According to Chris Shijiutomi, the managing director and head of Africa for BII, “the Port of Banana will play a major role in supporting the economic aspirations of millions living in the DRC.”

The DRC is Africa’s second-largest country and the fourth most populous, with more than 100 million people. With a coastline of only 37 km, the majority of the DRC is landlocked, forcing most of its international trade to pass through neighboring countries such as Angola and the Republic of Congo-Brazzaville.

While DRC currently has two ports, the ports of Matadi and Boma, they are shallow water ports limited by the depth of the Congo River where they are situated. The port of Matadi for instance, has a draft of around 8.2 m and is around 93 miles upstream from the mouth of the Congo.

The new port is located at Banana Creek, an inlet about 1 km wide on the north bank of the Congo River’s mouth, in the Bas-Congo province.

Recognising the significance of a deepwater seaport, the government issued a 30-year concession to DP World to develop the port of Banana, the first deep-sea port in the country.

With a draft of 17.5 m, the Port of Banana is expected to receive large container vessels from around the globe and will become a single gateway for imports and exports of containers in the DRC. 

A review of the earlier contractual agreement was done in 2021 with a renewed focus on the project targeting a 600-meter quay and an annual capacity of 450,000 teu. The first stone was laid at a ceremony in 2022, with construction works scheduled to finish in 2025.

The port is being developed in phases, with its capacity set to expand incrementally over time, integrating with a wider infrastructure network, including a free zone and multimodal logistics linking the country’s major urban hubs like Kinshasa, home to nearly 17 million people, via the cities of Boma and Matadi.

The economic relevance of the new port cannot be understated. According to BII’s press statement about the project, it will facilitate the DRC’s access to global markets, unlocking the country’s international trading potential.

An evaluation commissioned by BII shows trade efficiencies that will be created from the completion of this project will cut the cost of international trade in the DRC by 12%.

Also, according to Seatrade Maritime News, the project will enable “the creation of approximately 85,000 jobs, US$1.12bn in additional trade and US$429m in increased economic outlook — equivalent to a 0.65% increase in the DRC’s GDP.”

Other assessments show the project holds far greater impact potential. For instance, according to Container News, the BII-DP World partnership will “improve access to vital goods for 35 million people, support 5 million jobs, and generate an additional US$51 billion in trade by 2035.”

The 578-kilometer Banana-Matadi-Kinshasa trade corridor, which serves approximately 54 million people, is poised to see substantial economic benefits from the new port development.

Since 2021, DP World, along with other investors such as BII, have been undertaking rapid expansion and modernization programs across a range of African ports. The two, for instance, have a history of modernization and expansion of ports in Dakar (Senegal), Sokhna (Egypt) and Berbera (Somaliland). DP World last year announced it was investing US$10 billion in African ports.
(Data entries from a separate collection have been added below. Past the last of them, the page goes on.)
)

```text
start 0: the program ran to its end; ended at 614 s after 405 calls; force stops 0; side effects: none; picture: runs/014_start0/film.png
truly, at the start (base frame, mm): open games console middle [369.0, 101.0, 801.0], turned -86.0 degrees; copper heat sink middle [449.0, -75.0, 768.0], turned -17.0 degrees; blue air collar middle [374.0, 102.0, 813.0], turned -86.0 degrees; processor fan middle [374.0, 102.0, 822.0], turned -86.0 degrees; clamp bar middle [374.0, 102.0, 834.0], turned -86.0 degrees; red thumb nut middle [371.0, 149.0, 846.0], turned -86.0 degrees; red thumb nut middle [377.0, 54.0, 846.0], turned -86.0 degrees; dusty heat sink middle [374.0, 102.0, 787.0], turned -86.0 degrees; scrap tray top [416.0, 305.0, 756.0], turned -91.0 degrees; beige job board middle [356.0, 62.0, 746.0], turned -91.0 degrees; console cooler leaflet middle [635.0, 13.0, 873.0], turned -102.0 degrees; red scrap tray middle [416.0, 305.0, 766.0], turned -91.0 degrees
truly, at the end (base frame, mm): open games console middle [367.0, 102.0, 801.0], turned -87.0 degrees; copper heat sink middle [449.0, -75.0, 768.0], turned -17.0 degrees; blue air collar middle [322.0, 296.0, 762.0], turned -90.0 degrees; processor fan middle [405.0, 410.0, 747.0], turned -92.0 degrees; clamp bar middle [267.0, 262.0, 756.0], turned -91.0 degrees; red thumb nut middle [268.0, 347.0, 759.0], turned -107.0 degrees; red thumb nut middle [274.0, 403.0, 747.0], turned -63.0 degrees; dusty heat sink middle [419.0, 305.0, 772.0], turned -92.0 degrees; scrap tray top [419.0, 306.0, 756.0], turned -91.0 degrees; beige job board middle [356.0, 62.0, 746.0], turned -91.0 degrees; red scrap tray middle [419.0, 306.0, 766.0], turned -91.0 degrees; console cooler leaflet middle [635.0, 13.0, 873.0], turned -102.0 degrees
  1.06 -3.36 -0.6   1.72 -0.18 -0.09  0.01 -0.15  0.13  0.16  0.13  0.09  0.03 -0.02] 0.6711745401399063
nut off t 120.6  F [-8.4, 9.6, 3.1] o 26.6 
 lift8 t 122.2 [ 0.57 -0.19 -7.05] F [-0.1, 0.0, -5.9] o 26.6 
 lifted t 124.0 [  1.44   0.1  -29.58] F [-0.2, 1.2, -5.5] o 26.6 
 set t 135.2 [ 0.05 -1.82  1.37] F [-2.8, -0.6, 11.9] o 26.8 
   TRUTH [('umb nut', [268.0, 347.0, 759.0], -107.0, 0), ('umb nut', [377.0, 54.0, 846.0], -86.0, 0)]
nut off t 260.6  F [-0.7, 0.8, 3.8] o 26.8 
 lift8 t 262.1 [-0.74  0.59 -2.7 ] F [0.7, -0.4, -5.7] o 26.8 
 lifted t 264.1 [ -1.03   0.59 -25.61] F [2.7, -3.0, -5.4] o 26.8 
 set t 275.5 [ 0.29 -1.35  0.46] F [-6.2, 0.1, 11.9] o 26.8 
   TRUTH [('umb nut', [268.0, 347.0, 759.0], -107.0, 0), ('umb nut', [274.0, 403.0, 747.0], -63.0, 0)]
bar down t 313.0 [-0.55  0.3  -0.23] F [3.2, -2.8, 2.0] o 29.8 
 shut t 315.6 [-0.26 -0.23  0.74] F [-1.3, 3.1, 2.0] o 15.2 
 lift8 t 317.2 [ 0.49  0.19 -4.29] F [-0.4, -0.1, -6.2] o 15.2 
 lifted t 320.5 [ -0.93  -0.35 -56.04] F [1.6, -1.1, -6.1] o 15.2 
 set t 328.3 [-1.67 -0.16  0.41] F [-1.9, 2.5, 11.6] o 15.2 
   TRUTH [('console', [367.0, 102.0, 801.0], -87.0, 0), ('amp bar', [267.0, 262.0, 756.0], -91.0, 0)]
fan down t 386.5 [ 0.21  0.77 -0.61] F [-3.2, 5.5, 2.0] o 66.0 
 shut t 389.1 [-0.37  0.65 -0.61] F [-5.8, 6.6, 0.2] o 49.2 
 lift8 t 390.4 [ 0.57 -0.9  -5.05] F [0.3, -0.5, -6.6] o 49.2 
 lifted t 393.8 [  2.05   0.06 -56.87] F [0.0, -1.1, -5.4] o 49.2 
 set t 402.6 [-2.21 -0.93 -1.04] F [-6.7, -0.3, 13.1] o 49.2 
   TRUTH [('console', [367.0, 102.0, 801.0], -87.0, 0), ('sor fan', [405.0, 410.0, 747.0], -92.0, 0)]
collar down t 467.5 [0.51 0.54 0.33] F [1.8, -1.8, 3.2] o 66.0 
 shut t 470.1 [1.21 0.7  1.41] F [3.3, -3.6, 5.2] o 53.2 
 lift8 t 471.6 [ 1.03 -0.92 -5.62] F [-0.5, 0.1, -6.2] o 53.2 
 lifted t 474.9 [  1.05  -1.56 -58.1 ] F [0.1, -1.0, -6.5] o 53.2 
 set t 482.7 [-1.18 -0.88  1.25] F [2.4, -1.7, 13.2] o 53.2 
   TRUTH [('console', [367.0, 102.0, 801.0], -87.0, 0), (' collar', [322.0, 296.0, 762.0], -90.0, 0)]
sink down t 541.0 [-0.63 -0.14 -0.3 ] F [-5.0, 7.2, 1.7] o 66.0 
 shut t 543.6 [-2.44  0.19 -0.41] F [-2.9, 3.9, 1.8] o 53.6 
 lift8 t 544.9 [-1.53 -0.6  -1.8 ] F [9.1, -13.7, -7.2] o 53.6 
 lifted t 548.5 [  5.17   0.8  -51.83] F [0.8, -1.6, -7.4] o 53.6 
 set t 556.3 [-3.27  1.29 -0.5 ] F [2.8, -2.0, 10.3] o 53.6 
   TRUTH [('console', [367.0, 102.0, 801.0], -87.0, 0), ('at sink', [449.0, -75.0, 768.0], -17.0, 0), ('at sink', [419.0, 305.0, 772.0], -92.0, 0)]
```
From Indian operator Adani’s recent debut of operations at the Dar es Salaam Port to DP World’s growing operations in Angola, Djibouti and Egypt, the global investment appeal in African ports is undoubtedly in vogue in recent years.

This week, Noatum Maritime, a Spanish multinational, has announced it is acquiring a controlling stake in the Egyptian maritime agency Safina to expand its presence in Egypt’s maritime market and the entire Middle East region. This reaffirms the global investors’ interest in African ports.

Investment in this sector will continue to surge in 2024, according to a report by logistics firm Agility. The report, which surveyed close to 1000 logistics industry executives worldwide, revealed that over 47% of respondents plan to increase their investments in Africa, while another 14% are eyeing first-time investments in the continent.